Sozialminister Manfred Lucha (Grüne) erklärte, dass es in BadenWürttemberg Stand Dienstagmorgen 12 881 Infizierte gebe. Eine große Rolle spiele dabei, dass sich viele Baden-Württemberger über Fasching in den Skiferien im Süden befunden hätten. „Die jungen Skifahrer haben es mitgebracht, haben jetzt die Eltern infiziert, und es geht weiter auf die Großeltern.“182 Menschen zwischen 41 Jahren und 94 Jahren seien infolge der Erkrankung gestorben.

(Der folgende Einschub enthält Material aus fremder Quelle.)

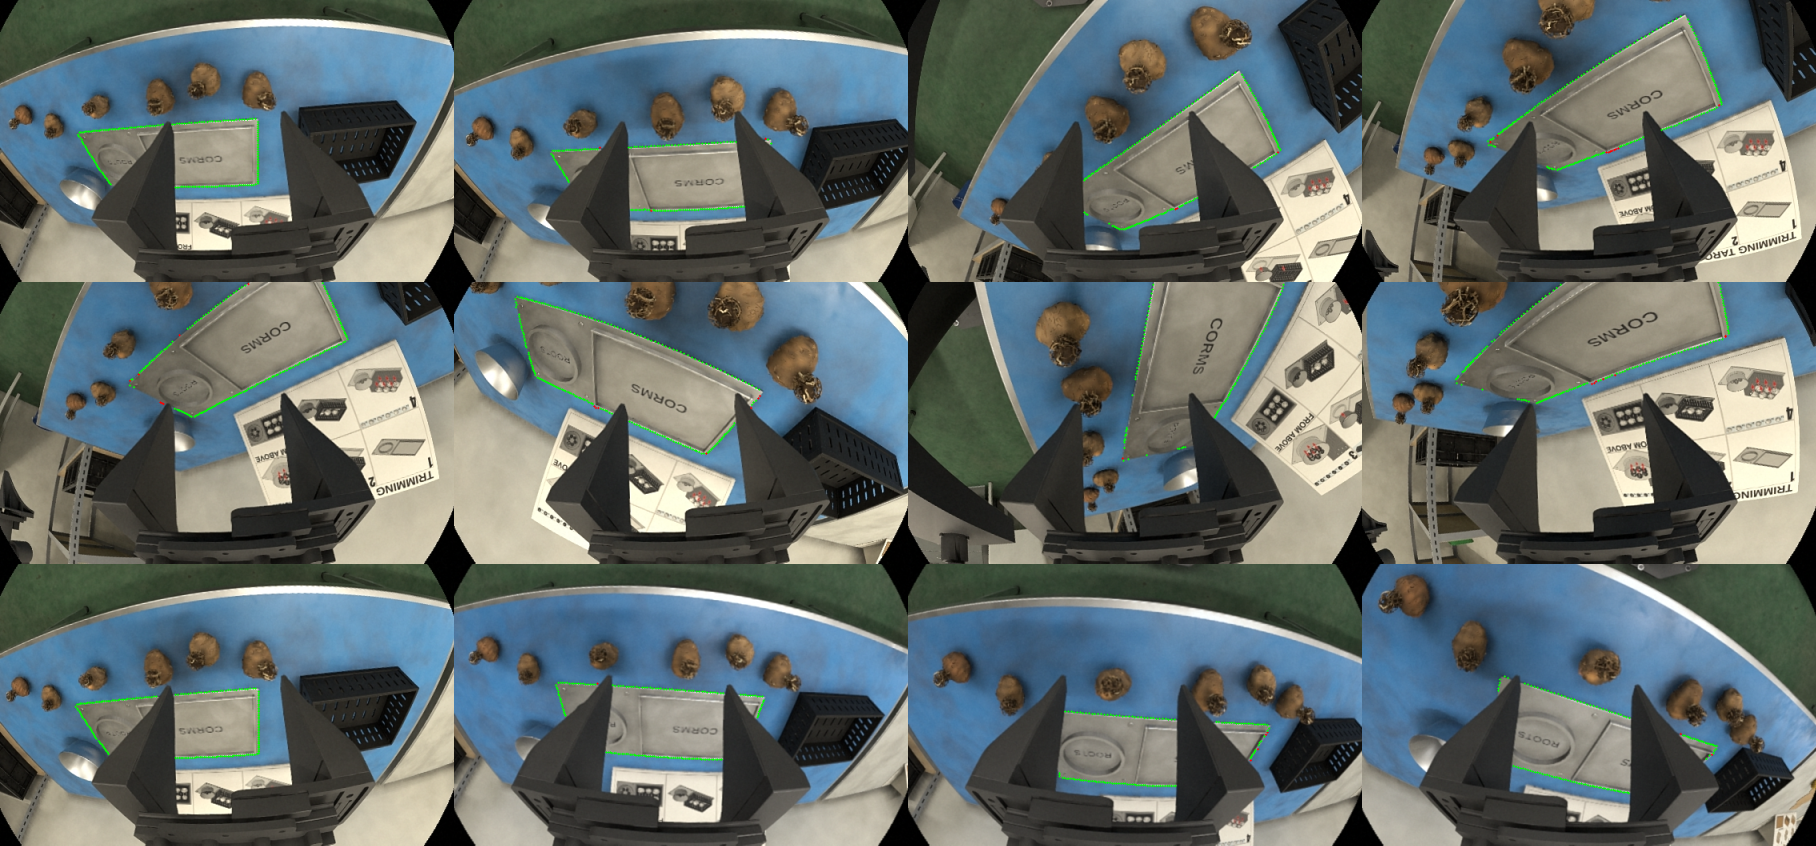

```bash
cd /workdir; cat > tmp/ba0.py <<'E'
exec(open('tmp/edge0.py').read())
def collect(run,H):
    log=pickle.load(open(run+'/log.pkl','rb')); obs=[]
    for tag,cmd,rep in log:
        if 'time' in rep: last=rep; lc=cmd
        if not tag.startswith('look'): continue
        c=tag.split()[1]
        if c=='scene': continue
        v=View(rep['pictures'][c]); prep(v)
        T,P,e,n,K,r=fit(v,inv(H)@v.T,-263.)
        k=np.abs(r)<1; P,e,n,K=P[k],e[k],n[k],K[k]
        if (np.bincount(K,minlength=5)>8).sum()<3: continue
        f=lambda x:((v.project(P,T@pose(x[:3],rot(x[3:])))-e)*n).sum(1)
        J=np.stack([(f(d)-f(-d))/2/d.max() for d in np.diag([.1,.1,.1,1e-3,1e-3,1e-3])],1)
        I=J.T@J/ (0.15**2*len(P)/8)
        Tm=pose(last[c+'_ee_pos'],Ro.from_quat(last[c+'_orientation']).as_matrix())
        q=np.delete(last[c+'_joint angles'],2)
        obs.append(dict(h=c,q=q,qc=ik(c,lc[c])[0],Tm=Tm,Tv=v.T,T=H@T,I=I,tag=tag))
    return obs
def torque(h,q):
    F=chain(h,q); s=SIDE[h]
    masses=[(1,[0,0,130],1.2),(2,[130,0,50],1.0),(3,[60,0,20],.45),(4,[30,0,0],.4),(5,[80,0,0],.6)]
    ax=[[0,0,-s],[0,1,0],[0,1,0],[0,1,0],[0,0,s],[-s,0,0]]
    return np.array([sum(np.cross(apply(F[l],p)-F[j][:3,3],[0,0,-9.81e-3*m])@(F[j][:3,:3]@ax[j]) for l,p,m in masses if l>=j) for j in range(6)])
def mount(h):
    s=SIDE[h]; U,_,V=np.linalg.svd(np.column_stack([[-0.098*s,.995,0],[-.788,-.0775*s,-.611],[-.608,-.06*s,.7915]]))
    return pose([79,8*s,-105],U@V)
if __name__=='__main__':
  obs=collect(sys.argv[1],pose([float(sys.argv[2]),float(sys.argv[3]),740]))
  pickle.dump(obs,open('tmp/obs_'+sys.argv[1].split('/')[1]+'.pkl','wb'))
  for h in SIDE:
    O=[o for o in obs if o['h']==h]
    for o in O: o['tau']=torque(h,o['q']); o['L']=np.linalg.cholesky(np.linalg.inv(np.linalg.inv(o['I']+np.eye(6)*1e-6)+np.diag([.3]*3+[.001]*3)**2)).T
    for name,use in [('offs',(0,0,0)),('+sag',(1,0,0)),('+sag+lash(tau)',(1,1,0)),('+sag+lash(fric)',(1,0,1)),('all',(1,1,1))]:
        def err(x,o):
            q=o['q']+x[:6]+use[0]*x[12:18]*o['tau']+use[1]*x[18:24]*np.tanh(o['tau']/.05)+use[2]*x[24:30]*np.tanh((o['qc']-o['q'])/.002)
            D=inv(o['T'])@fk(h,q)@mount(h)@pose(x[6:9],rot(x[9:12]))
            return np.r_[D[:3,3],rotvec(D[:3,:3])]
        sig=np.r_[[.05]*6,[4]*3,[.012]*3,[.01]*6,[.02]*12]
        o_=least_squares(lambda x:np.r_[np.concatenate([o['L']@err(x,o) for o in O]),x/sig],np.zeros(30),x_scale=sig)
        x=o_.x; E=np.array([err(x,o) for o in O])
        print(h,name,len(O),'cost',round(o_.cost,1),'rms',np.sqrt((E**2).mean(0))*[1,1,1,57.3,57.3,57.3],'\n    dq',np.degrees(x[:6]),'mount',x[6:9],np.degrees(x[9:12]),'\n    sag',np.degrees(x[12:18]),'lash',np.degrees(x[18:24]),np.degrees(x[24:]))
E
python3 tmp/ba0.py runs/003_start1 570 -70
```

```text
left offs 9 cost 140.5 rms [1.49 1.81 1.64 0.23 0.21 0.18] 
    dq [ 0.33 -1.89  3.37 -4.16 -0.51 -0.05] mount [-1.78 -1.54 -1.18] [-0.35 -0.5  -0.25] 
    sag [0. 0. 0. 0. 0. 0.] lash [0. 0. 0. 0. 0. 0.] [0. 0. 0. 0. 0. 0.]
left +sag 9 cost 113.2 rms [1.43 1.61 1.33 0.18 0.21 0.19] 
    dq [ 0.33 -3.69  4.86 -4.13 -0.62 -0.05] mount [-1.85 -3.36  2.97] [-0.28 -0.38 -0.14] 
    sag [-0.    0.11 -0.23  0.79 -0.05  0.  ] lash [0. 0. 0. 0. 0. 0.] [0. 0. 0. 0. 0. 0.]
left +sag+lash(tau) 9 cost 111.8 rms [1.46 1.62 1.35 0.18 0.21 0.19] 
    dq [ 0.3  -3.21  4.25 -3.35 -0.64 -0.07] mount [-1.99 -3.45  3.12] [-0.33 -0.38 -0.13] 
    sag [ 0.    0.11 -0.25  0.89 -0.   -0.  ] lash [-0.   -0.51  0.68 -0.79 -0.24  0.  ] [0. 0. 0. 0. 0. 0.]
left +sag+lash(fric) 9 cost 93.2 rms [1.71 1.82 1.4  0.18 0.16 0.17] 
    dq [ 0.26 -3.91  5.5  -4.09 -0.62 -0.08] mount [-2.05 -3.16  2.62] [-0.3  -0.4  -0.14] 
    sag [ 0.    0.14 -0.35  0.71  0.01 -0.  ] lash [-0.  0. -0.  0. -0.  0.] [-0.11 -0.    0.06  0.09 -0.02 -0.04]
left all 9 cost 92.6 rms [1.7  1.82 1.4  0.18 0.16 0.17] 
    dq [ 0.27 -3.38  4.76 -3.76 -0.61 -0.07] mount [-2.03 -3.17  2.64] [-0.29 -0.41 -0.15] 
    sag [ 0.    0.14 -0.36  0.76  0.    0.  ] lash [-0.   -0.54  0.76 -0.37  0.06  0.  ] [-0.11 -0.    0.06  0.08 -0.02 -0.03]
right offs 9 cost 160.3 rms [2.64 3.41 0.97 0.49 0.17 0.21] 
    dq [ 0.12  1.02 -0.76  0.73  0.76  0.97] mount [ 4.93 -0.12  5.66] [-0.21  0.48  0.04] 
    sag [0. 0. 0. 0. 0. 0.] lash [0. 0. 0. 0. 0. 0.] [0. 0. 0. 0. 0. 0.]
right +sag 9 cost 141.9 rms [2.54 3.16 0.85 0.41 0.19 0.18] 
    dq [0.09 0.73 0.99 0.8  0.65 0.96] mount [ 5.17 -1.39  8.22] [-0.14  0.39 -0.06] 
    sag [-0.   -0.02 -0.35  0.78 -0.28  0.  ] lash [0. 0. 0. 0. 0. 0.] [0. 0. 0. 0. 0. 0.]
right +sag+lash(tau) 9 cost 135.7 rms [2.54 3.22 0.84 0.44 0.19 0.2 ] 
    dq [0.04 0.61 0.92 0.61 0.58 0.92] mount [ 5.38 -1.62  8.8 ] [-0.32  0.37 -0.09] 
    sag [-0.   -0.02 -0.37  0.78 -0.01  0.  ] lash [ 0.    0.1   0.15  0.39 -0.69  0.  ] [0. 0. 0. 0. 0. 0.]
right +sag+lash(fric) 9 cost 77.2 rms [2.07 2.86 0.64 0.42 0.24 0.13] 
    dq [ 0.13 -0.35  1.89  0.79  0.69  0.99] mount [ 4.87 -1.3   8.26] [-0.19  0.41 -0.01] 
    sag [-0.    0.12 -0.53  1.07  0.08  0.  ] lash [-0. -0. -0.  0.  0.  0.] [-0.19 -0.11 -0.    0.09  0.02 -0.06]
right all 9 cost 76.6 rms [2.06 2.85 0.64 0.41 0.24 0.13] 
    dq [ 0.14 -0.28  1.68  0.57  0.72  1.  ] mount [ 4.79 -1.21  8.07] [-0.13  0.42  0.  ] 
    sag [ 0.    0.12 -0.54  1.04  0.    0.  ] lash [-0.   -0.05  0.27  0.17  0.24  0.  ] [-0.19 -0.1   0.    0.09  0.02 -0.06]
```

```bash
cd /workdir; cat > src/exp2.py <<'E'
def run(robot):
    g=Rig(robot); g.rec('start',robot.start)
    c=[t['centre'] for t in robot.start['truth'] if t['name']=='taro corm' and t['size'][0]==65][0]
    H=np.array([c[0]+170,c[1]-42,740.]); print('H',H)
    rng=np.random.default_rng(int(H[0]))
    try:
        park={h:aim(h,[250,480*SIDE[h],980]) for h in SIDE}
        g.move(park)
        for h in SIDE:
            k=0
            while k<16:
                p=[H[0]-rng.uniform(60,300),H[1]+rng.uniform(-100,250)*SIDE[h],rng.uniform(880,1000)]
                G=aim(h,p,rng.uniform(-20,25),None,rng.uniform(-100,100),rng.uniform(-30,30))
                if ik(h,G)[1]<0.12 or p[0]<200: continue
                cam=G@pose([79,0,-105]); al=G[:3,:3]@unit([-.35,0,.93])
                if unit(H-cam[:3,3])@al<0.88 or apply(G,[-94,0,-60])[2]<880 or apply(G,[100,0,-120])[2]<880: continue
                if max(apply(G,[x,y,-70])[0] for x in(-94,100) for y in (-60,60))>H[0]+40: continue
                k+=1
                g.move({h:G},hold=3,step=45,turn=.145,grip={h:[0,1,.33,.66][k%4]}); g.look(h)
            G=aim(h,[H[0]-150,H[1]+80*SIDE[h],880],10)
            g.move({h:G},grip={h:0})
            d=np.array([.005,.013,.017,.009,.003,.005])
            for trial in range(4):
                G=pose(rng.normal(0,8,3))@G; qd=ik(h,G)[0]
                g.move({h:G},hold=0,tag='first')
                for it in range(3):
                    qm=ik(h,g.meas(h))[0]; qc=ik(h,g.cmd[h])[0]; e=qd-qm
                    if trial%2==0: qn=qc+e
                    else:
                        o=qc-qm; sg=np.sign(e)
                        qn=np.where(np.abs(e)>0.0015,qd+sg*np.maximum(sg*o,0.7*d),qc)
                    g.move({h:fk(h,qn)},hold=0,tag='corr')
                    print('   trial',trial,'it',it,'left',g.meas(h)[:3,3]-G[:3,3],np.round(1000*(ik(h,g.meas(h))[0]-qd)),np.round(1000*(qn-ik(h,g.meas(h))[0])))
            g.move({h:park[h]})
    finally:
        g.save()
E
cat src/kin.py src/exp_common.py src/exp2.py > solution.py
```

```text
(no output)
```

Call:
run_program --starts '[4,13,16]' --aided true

Nach Luchas Worten gibt es im Südwesten 54 000 stationäre Krankenhausbetten und 2200 Beatmungsplätze. Man sei derzeit dabei, die Zahl der Beatmungsplätze auf 2800 hochzuschrauben. Zudem greife man auf 25 000 Plätze in Reha-Einrichtungen zurück. Wer ernsthaft an dem Coronavirus erkranke, müsse damit rechnen, bis zu vier Wochen beatmet zu werden. Kretschmann sagte, bislang reichten die Krankenhauskapazitäten noch aus.
Anstehende Kommunalwahlen können nach Strobls Worten verschoben werden, wenn die ordnungsgemäße Durchführung der Wahlen nicht gewährleistet ist. Ob die Voraussetzungen gegeben seien, entschieden die Landratsämter und die Regierungspräsidien. „Dem Infektionsschutz ist in jedem Fall Vorrang zu gewähren“, sagte Strobl. Finde eine Wahl statt, müssten die Vorgaben zum Infektionsschutz eingehalten werden.